WHOEVER stays until the end, will tell the story. We did what we could. Remember us.” These were the words written by doctors on a hospital whiteboard in Gaza. It is hard to read them without a lump in your throat.

One of them, Dr Mahmoud Abu Nujaila, has since been killed, alongside two of his colleagues, and the hospital they were written in, Al-Awda, is one of many damaged by Israeli air strikes.

Earlier this week marked 100 days since the Hamas massacre on October 7, when hundreds were murdered in Israel and hundreds more taken hostage. It was a sickening and heinous act of terrorism. That pain has only been prolonged further for those whose friends and family were taken against their will.

READ MORE: Israel destroys last university in Gaza as strikes continue on civilian shelters

In the months since, Israel has responded with a brutal campaign of ethnic cleansing and massacres of its own against the two million civilians in Gaza. Analysis from Oxfam has found that the daily death toll of the war is higher than that of any other 21st century conflict. More than 23,000 Palestinians have been killed, around a third of them children. Nearly 10,000 more are missing, the vast majority of them almost certainly also dead and buried under the rubble of their homes.

Entire families have been murdered, with nobody to carry on their name and legacy. More than ten children a day are forced to have their arms or legs amputated. One harrowing video shows a father forced to amputate his daughter’s leg without anaesthetic.

We are constantly told that the Israeli military is the “most moral army in the world”, but the overwhelming evidence presented to the International Court of Justice (ICJ) and filling our social media feeds shows what a sinister lie that is.

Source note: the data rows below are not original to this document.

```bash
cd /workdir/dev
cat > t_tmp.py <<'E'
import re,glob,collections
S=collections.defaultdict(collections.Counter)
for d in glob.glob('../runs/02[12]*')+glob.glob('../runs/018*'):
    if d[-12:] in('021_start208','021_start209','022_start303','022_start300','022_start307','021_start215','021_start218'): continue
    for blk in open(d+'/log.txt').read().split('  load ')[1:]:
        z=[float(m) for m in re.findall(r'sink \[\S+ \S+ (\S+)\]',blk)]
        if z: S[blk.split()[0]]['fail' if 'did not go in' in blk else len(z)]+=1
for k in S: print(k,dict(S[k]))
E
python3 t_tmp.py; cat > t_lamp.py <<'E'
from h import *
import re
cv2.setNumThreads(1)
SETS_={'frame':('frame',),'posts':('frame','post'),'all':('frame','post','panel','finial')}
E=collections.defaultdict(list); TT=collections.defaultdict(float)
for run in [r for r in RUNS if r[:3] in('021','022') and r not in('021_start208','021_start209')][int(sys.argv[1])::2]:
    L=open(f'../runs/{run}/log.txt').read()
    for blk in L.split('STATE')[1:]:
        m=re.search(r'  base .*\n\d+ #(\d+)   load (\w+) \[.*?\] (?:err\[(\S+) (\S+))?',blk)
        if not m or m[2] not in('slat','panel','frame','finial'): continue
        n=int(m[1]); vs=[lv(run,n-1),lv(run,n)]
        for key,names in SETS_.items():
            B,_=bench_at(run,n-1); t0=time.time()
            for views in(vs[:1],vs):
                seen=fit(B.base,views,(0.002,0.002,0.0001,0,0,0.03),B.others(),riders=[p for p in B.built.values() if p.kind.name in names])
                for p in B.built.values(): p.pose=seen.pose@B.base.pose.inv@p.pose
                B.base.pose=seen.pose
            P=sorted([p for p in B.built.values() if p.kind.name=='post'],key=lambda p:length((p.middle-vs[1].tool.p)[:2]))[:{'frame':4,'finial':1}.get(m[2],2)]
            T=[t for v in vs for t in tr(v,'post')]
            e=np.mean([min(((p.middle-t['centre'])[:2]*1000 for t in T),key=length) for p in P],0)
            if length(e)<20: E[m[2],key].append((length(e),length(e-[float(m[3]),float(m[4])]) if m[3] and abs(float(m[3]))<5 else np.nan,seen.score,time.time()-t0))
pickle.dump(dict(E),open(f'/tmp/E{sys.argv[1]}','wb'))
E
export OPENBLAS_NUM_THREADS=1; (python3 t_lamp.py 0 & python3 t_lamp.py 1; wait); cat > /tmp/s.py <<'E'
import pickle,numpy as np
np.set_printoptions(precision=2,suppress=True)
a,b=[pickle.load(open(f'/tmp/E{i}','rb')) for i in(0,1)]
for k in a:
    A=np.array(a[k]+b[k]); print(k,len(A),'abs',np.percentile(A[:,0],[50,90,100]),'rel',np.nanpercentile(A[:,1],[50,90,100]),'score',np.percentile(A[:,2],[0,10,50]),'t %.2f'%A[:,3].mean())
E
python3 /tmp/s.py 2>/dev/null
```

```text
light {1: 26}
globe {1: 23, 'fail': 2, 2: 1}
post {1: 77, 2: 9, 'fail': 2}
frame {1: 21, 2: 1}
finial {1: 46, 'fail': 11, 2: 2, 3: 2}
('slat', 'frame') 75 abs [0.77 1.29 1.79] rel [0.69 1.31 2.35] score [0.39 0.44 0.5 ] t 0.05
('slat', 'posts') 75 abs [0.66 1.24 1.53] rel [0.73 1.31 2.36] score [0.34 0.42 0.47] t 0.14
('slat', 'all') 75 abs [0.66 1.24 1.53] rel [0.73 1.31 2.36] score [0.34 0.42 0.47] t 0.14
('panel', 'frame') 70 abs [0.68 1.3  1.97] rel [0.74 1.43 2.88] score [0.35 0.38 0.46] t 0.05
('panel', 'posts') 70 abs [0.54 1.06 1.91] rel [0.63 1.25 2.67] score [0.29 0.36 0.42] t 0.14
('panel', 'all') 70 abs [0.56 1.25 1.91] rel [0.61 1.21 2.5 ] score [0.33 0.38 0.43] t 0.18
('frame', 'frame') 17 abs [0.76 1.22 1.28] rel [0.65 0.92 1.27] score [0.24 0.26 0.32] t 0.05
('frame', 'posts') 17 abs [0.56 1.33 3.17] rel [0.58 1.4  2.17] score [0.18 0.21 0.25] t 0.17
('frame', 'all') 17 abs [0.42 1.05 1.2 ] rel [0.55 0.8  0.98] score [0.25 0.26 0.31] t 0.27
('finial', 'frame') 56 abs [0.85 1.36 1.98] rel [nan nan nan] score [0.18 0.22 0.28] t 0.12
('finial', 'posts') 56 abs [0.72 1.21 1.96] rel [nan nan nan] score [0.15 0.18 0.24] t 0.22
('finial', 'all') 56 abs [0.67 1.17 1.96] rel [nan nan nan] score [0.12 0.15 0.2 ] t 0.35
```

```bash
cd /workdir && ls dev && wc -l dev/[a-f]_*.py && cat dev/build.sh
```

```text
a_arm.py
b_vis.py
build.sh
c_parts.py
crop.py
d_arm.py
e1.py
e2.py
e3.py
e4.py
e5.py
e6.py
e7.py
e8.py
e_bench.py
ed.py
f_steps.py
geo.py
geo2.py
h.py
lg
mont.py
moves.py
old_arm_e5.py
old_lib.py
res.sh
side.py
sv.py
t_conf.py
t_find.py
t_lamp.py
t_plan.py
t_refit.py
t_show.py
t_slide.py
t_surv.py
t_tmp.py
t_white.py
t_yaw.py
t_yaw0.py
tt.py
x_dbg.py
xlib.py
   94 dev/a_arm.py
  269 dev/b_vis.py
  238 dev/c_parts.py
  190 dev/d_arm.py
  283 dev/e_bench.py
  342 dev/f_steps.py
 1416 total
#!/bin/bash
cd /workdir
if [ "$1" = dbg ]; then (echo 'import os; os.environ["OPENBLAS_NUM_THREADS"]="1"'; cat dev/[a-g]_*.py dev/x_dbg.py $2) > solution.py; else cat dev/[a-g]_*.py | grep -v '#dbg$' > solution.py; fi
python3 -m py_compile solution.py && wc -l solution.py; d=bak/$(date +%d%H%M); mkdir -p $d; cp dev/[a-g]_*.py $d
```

Nobody can say that they didn’t know. It is hard to think of a campaign of ethnic cleansing that has taken place so openly, so brazenly, and so publicly. Israel may turn off the electricity for people in Gaza, but brave journalists and civilians have managed to expose the horrors, and share stories from the frontline of the suffering.

That is why we have seen drone footage that exposes street after street of bombed-out and uninhabitable buildings. It is how we have seen and heard the voices and stories of the thousands of families forced to leave everything, and flee to safety on the other side of Gaza, only to have their supposed safe zones – declared as such by Israel – bombed too.

Some of the most damning evidence has come from videos filmed by Israeli military personnel, as they openly flout international law and brazenly boast of the war crimes they are committing.

All of this has been cheered on, encouraged, and even celebrated by an Israeli government that has made clear its utter contempt for Palestinian lives. The language hasn’t just been callous, it has been genocidal.

READ MORE: At least 89 Palestinian journalists killed whilst reporting in Gaza

Far from a few rogue voices, it was the Israeli president, Isaac Herzog, who set the tone and called for collective punishment of the whole Gazan population: “It’s an entire nation out there that is responsible. This rhetoric about civilians not aware, not involved, it’s absolutely not true.”

He is not the only one. Senior ministers in the Israeli government have called for ethnic cleansing and a modern-day Nakba – the genocidal campaign against the Palestinians in 1948, which established the State of Israel. Government minister Amihai Eliyahu called for an end to humanitarian aid and a nuclear bomb to be dropped on Gaza.

This kind of brutality needs more than a powerful military with a contempt for international law.

It also needs the backing of complicit governments who will arm, support, and aid the war. Some, like the US and the UK, have been utterly unbending in their support, and have effectively handed Israeli forces a blank cheque for war crimes. The world will not forget the shameful role that these politicians have played in legitimising and in ultimately prolonging the suffering.

It also requires silence. That means the silence of institutions and leaders who cannot even bring themselves to condemn the crimes.

We have seen where that leads in the UK, with the pathetic spectacle of Keir Starmer and the Labour frontbench tying themselves in knots to avoid criticising Israeli forces. Starmer appears to be paying lip service to the need for a ceasefire now, after leading his MPs to abstain when Stephen Flynn brought it to a vote at Westminster.

War crimes do not justify further war crimes. The atrocities of Hamas do not justify the atrocities of Israel. That’s why the South African case to the ICJ is so important.

Across 84 pages, its lawyers have authoritatively and meticulously documented what they believe are Israel’s genocidal intent and actions. The ICJ hearing was historic, but it is a moral travesty that the crisis has been allowed to reach this level.

The last hundred days have left a trail of destruction and scars that will never heal. With the escalation of violence in the Red Sea, the conflict is taking an increasingly international dimension, underlining the urgent need for a ceasefire.

Gaza cannot take another hundred days of carnage, nor can the families who have had loved ones taken hostage. But this conflict didn’t begin 100 days ago – Palestinians have endured decades of occupation, apartheid, and systematic brutality.

We don’t have to live in a world where doctors are forced to write their last messages in damaged operating rooms before being murdered by their occupiers’ bombs.

We all have a responsibility to work for a ceasefire and a just, lasting peace.